Sometimes you might have to shoot slightly higher than eye level in case of a small animal or bird due to grass but always do whatever you can to get to eye level. This is the best way to connect to an animal when the animal is looking straight into the camera and the image is much more powerful when you are at the same height.

 

 

 

Know your gear 

While most new wildlife photographers (and a lot of old ones too) will swear on their technical prowess and awareness not many still know what to do when stuck in a situation with no guidance. Remember, wildlife is the least controllable form of photography which is what makes it one of the toughest too. If you lack the propensity to learn and master the equipment you will be left with bad images. This is what separates the boys from the men! (figuratively) Here is a small list of what you should always be aware of based on the conditions –

  • Minimum shutter speed at which you can obtain a sharp image with your camera

  • Understand the in-camera or in-lens IS functionality

  • Learn to quickly toggle between focus points

  • Learn your cameras limitations when it comes to ISO

  • If using continuous shutter then know the buffer to avoid missing on important moments

  • Master the basics of exposure

 

It is very important to understand that ‘special’ wildlife moments last for less than 10 seconds.

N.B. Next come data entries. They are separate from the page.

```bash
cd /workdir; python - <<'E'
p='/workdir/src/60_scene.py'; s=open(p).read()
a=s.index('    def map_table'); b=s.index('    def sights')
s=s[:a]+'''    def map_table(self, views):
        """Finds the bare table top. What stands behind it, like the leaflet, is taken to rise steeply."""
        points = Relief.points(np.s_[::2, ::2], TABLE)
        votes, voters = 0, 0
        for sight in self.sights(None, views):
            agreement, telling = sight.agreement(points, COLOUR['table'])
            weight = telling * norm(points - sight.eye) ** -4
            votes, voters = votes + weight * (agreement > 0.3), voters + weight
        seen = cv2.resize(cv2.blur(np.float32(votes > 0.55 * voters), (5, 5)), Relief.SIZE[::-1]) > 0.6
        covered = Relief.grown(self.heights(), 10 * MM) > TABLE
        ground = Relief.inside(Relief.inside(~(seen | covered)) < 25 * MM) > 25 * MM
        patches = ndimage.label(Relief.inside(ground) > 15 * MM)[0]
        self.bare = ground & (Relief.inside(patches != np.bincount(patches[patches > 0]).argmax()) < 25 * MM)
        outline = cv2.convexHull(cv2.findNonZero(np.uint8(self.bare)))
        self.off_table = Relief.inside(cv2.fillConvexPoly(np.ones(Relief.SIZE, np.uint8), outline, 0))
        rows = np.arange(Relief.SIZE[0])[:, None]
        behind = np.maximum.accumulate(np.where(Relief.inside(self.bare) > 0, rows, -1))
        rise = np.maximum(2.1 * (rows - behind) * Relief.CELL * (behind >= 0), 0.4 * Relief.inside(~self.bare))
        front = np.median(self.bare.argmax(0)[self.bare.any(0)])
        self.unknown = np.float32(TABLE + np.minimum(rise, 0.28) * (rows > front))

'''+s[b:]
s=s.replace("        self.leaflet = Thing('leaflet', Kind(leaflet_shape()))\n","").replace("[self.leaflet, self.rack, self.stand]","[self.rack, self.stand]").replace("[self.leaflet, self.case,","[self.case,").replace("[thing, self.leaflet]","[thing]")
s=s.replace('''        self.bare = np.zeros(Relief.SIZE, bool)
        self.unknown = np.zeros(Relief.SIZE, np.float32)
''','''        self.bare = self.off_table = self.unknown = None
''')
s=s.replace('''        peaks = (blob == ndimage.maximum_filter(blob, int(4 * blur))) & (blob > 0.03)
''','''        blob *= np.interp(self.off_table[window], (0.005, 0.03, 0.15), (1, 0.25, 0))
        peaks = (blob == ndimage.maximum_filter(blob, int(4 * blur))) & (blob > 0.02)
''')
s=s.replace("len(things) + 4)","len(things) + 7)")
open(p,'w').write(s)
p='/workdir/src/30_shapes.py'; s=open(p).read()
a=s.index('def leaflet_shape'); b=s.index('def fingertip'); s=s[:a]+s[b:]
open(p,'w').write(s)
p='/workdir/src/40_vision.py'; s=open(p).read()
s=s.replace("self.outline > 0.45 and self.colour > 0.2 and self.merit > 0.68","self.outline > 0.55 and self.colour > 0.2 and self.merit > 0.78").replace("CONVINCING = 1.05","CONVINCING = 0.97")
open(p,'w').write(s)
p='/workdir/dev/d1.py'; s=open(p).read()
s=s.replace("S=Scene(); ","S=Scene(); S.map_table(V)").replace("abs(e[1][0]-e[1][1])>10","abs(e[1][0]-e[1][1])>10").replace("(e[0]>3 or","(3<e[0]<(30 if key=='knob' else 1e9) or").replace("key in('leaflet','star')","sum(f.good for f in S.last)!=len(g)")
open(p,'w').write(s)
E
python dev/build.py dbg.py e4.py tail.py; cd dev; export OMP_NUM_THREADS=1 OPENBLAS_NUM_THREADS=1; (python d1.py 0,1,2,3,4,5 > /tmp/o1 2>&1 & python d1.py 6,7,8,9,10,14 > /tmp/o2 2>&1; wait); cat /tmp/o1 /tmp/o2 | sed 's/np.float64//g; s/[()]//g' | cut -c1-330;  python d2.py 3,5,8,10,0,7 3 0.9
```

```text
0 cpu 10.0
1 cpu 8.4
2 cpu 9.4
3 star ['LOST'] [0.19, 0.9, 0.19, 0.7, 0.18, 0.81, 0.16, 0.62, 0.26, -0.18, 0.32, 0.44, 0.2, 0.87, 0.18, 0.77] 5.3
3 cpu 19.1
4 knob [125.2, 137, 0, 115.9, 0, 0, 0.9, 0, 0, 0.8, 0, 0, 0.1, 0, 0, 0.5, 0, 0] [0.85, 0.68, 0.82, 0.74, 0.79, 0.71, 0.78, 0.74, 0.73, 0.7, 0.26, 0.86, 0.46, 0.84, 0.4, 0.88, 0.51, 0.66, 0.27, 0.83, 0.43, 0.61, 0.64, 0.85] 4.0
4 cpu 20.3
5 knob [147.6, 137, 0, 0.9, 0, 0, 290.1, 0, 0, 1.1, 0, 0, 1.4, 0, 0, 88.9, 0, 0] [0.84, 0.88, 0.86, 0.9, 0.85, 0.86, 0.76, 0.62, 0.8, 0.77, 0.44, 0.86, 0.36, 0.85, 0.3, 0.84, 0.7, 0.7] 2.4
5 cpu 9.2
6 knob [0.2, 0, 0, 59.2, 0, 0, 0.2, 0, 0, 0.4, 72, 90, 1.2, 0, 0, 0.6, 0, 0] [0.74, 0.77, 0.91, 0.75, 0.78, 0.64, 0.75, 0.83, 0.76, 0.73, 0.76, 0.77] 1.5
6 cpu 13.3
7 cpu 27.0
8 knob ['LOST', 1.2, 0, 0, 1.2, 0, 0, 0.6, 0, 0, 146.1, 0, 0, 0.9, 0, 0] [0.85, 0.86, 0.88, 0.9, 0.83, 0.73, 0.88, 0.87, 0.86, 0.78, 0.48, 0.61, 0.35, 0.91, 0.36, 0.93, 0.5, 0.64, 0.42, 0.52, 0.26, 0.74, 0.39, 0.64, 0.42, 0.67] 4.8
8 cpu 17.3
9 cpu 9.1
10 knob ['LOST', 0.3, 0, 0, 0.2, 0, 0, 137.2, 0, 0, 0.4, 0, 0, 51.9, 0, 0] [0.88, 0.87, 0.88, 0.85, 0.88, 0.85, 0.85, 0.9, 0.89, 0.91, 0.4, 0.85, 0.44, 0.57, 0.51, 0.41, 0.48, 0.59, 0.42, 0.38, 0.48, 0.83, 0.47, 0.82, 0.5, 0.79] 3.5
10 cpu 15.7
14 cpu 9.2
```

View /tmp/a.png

If you are not fast enough you are out of the race.

 

              

 

 

 

 

Enjoy the moment

One of the most important reasons for me to pick wildlife photography as a serious hobby as a kid was to get closer to nature and cherish the natural world. As I got more into the photography side of things I slowly realized that I had stopped enjoying the wild and was always focused on getting the shots. A few years ago, when I was going through some of the old images I realized that even though I had taken a lot of good images I had missed capturing some of them through my eyes. That’s when I decided that after getting my images I will always spend time with the subject. This is truly what made me happier as a wildlife photographer. Eventually I started noticing that not only was I coming back from my trips with better images but also great memories that will last a lifetime.

This is not really a tip but something that I usually practice. Our love for nature is not only tied to a photograph but for what we translate that to in our minds while we perceive them. At these moments, one realizes how important it is to conserve what we have for future generations to see.